Swedes 'like it hot': Erotic audiobooks all the rage
Photo: AllaSerebrina/Depositphotos
Broadcaster SVT reported on Wednesday that 37 percent of the Swedish population listened to an audiobook last year, a marked increase over the 20 percent who did the same in 2016. 
 
While audiobook streaming services report that all categories of audiobooks have seen increased listenership, certain types of books are clearly leading the way. 
 
“Amongst the listening public, genres such as romance, ‘feel good’ novels and eroticism are growing. We are thus seeing increased demand [from listeners] as well as an increase in the number of publishers who are putting out these types of books,” Anna Riklund, the head of content curation at audiobook streaming service Bookbeat, told SVT. 
 
She said that the growing number of Swedes who want to listen to racy novels has led several publishers to launch imprints that focus exclusively on erotic literature. 
 
Audiobook streaming service Storytel also reported increased interest in erotic and romance novels, particularly among female listeners.

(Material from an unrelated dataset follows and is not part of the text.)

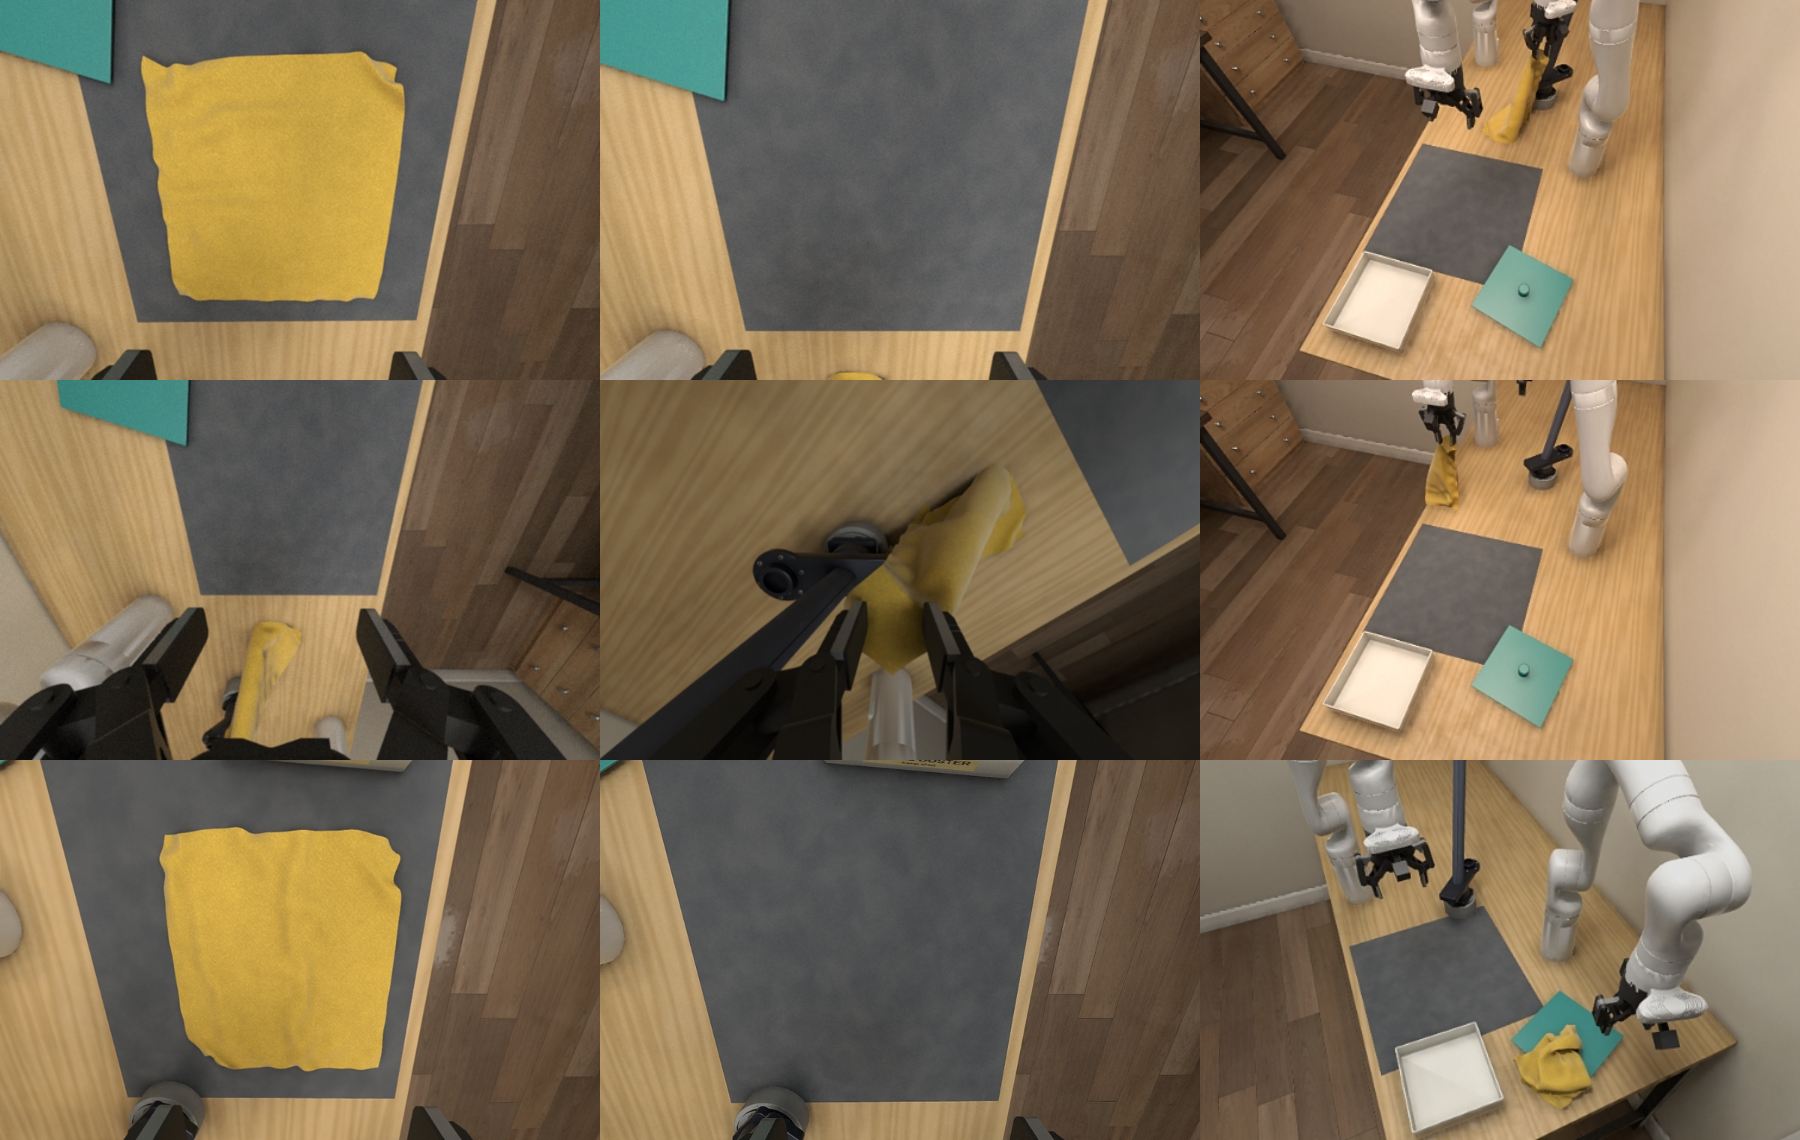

Listener numbers peak around Valentine’s Day and during the hot summer months. 
 
Author Susanne Ahlenius, whose erotic novels include titles such as ‘Climax’ and ‘Lust 2.0’, said that the audiobook format is perfect for fans of the genre. 
 
“You don’t have to sit with a paperback that shows what you are reading. No one knows what you’re listening to,” she told SVT. 
 
Ahlenius said that her books are most successful when she “writes very explicitly and there is a lot of sex”. 
 
“People like it hot,” she said.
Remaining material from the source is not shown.